The reduction in tax attributes is made after the determination of the tax imposed for the taxable year of the discharge.

When reducing NOL or capital loss carryovers, the reduction in tax attributes must be in the order of the taxable years that each carryover was created in.

When reducing general business credit or foreign tax credit carryovers, the reduction in tax attributes must be made in order that the carryovers are taken into account.

====Policy reasons behind reducing tax attributes====

In the case of excluding COD income from gross income, that policy prevents creating a new tax burden on insolvent and bankrupt taxpayers, who are likely in a situation where they financially need that benefit, and who would likely be difficult or impossible to collect from.

However, in the case of reducing the taxpayer's tax attributes, this policy does not create a new tax burden on the taxpayer. It instead reduces tax credits and carryforwards that would be used to offset future earned income.

If a taxpayer's tax attributes were not reduced, taxpayers could intentionally create large tax attributes by creating debt, cancelling the debt, and unjustly reducing their future taxes without paying on the debt. For example, a taxpayer could intentionally run up large amounts of business debt and losses, creating a large NOL. Then, after filing a bankruptcy to wipe out the debt, they could use the NOL carryforward for up to twenty years or until it was exhausted.

====Amount of reduction of tax attributes====

The reductions in tax attributes are dollar-for-dollar to the amount of excluded COD income for the: NOL, capital loss carryover, and basis reduction. The reductions in tax attributes are 331/3 cents-for-dollar of amount of excluded COD income for the: general business credit, maximum tax credit, passive activity loss and credit carryovers, and foreign tax credit carryovers.

====NOL special treatment for S corporation====

S corporations do not have net operating losses (NOL). Instead, the concept of NOL is handled at the shareholder level. Each shareholder must treat any loss or deduction that exceeds their stock and debt basis as a suspended (disallowed) loss, which carries forward indefinitely until applied toward future earned income pass through by the S corporation.
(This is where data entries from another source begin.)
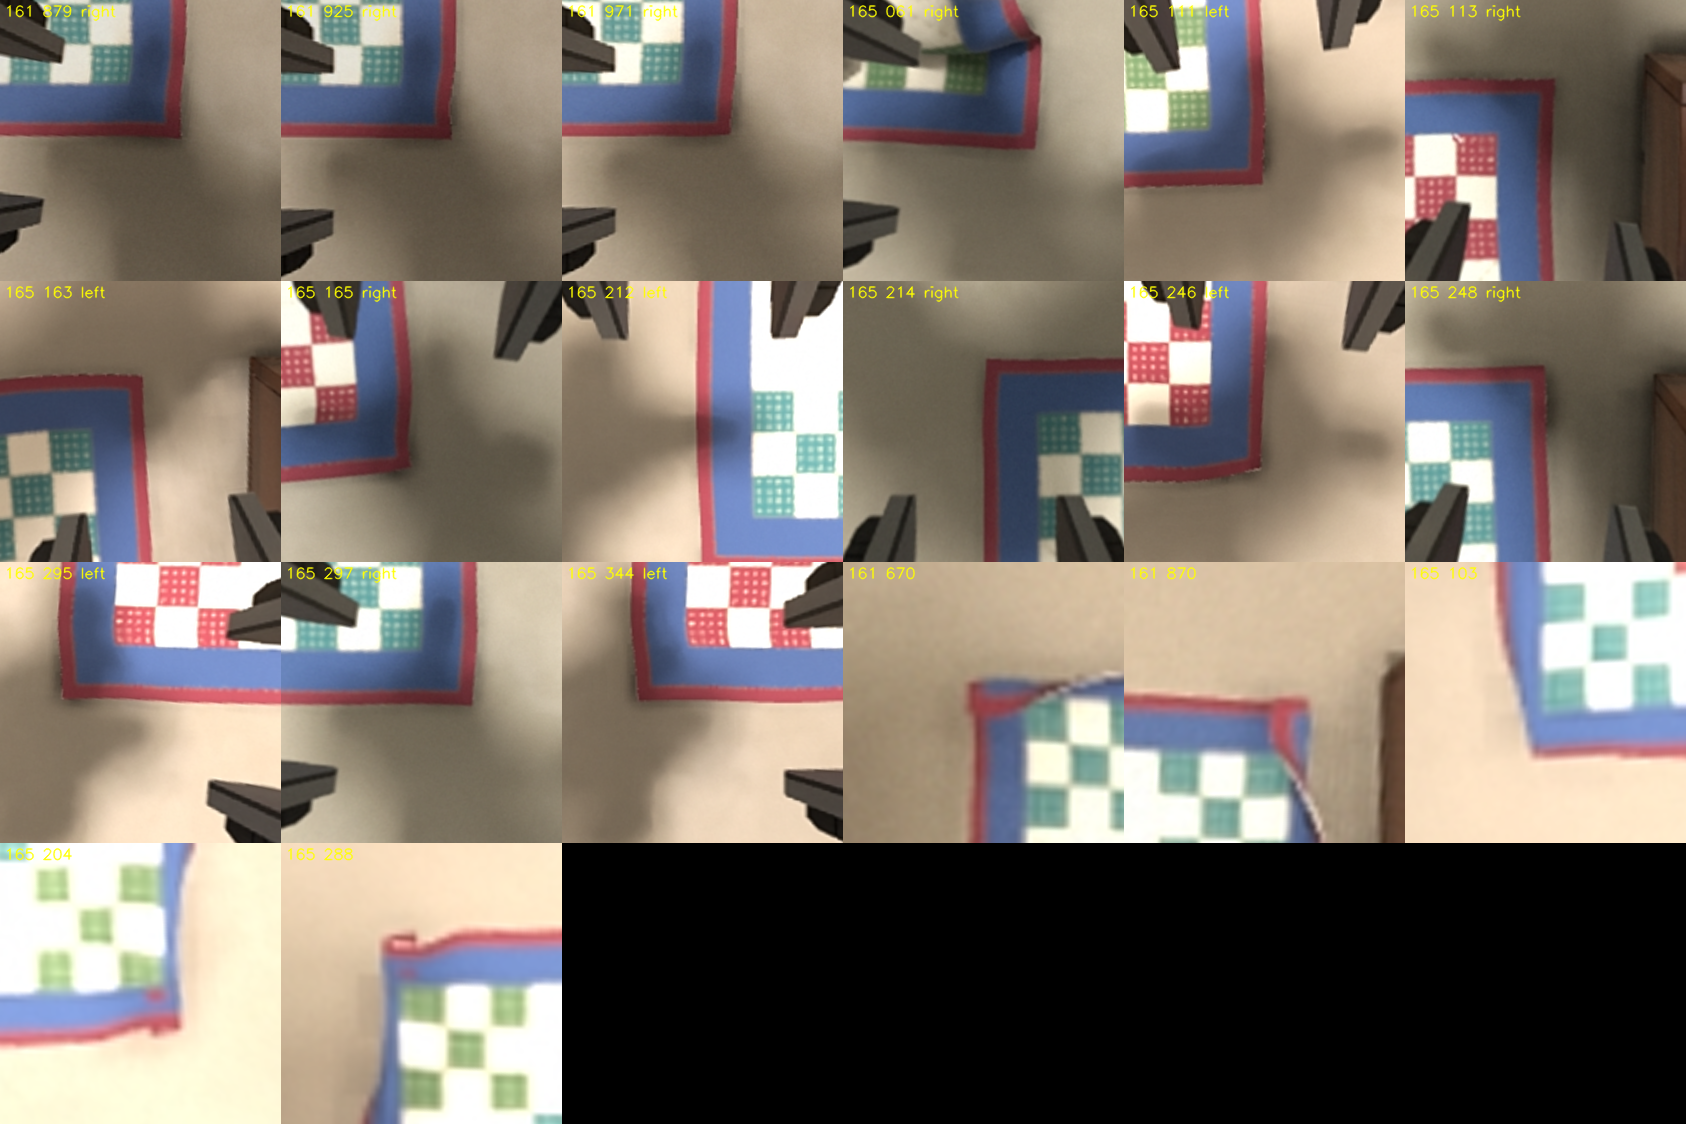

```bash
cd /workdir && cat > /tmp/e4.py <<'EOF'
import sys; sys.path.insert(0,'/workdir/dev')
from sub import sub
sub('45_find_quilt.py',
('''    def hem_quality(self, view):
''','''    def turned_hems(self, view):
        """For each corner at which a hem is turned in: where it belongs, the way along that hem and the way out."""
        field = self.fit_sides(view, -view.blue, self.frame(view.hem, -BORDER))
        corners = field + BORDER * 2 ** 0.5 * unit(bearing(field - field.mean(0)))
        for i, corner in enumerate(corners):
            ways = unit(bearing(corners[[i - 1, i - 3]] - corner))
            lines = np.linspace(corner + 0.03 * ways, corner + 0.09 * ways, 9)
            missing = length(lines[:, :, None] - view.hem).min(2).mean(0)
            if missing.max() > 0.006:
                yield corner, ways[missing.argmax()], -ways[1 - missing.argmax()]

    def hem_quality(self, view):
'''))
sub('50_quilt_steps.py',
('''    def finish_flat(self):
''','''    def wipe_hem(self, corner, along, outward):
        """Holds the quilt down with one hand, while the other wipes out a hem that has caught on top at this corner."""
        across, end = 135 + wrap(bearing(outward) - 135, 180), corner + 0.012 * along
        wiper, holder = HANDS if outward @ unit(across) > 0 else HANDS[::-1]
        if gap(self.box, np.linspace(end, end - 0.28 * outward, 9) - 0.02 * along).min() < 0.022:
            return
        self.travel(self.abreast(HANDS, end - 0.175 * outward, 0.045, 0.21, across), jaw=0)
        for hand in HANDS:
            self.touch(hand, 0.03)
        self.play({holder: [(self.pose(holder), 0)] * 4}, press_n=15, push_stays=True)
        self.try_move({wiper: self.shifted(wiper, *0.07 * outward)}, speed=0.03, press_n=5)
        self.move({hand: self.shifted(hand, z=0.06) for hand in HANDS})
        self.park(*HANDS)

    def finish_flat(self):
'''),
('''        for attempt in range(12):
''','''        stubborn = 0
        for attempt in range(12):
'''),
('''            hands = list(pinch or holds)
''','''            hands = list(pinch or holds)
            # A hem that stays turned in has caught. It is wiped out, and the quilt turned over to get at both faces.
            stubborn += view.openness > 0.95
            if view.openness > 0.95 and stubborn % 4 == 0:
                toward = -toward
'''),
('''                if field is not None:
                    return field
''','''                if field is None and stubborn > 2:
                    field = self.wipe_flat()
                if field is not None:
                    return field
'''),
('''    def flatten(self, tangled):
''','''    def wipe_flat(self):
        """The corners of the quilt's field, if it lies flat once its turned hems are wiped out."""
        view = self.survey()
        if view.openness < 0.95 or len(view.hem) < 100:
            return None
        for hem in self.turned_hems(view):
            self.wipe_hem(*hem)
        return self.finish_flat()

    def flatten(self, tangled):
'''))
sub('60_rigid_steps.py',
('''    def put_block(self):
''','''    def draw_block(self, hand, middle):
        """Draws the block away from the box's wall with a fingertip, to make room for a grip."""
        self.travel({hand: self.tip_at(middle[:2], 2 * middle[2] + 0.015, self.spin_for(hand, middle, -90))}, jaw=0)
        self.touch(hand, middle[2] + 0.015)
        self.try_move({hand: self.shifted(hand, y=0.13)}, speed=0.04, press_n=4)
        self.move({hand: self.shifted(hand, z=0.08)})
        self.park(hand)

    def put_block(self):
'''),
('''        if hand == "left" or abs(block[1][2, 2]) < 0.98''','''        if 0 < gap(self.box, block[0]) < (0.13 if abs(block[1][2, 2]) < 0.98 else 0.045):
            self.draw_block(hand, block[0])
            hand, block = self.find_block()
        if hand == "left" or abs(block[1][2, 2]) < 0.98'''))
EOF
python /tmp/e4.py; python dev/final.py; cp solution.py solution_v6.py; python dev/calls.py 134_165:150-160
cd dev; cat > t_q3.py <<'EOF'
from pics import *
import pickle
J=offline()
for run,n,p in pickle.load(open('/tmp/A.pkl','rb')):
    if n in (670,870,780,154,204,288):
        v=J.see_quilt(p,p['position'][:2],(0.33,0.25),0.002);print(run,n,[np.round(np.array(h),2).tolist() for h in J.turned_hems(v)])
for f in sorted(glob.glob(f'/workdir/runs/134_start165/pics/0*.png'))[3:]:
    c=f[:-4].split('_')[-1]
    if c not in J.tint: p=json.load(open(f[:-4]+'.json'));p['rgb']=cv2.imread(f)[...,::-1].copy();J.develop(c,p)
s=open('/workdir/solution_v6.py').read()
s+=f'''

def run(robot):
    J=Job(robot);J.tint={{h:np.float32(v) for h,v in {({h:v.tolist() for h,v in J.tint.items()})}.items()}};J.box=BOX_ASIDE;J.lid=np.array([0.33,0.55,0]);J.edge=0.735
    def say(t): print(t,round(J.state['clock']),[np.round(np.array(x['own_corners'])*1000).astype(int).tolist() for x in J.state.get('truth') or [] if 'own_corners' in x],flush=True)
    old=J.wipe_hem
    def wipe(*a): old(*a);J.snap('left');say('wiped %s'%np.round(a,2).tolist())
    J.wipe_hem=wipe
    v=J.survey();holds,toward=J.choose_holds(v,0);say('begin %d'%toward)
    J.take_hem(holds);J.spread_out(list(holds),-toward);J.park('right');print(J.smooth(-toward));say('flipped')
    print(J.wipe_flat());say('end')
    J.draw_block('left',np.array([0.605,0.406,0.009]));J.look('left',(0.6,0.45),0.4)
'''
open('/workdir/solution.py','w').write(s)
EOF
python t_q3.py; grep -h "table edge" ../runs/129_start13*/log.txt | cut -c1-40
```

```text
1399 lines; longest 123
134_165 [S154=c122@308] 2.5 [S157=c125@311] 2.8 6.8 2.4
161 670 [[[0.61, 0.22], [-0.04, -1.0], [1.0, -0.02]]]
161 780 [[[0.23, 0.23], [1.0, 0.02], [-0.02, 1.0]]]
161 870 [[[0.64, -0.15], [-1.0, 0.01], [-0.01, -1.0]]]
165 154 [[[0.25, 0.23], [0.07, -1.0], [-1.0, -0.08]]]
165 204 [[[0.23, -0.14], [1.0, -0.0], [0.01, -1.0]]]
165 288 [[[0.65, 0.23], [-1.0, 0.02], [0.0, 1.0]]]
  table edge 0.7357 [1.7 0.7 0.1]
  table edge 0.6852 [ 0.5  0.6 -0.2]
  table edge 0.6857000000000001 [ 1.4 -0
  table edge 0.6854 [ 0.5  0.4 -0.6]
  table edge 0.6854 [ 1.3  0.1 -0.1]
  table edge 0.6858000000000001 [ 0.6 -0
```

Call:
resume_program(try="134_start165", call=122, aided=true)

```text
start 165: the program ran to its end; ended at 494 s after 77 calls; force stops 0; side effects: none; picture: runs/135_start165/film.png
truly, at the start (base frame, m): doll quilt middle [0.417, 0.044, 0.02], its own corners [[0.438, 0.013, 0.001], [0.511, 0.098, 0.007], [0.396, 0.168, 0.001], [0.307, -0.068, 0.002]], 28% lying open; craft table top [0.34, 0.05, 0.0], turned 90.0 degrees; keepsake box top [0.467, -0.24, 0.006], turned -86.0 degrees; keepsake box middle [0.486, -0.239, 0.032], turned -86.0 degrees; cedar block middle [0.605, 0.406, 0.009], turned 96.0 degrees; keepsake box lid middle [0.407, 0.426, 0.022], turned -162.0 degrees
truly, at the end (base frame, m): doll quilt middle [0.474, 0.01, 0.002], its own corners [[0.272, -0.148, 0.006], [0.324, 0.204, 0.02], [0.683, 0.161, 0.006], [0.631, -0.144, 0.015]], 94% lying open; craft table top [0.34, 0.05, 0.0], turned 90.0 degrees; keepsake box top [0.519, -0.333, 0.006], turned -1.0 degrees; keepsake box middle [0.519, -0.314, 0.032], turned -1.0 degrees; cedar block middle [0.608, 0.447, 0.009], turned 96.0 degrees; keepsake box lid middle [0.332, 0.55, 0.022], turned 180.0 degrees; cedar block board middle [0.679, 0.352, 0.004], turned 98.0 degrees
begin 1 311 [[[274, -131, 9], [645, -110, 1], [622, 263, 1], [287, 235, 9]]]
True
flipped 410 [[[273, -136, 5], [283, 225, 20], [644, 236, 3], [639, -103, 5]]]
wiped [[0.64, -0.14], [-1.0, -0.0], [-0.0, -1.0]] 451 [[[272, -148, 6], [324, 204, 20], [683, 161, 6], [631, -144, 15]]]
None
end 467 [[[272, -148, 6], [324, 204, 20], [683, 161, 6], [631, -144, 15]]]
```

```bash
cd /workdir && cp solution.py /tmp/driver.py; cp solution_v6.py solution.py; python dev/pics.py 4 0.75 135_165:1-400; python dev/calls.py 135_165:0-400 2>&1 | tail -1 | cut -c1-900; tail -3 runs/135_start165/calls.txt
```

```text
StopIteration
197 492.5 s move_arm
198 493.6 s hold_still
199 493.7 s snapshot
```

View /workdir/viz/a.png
So that the shareholders of an S corporation do not receive a tax benefit when individuals or other forms of business would not, when reducing tax attributes current year NOL is substituted by the shareholders' current year disallowed loss, and the NOL carryovers are substituted by the shareholders' disallowed loss carryovers. The tests for exclusion of cancellation-of-debt income still happen at the S corporation level.

Furthermore, on March 9, 2002, President Bush signed the Job Creation and Worker Assistance Act of 2002. This act prohibited shareholders from increasing basis for their portions of the S corporation's excluded cancellation-of-debt income, for discharges of indebtedness after October 11, 2001. This effectively overturned the January 9, 2001, U.S. Supreme Court decision to allow such increases in basis in Gilitz v. Commissioner, 531 U.S. 206 (2001).

====Election to reduce basis first====

A taxpayer may elect to apply the tax attribute reduction first against the basis of depreciable property of the taxpayer, not to exceed the aggregate adjusted bases of the depreciable property held by the taxpayer as of the beginning of the taxable year following the taxable year of the discharge.

====In case of separate bankruptcy estate====

If a separate bankruptcy estate was created, the trustee must reduce the bankruptcy estate's tax attributes by the cancelled debt. The taxpayer then "inherits" the ending tax attributes of the bankruptcy estate.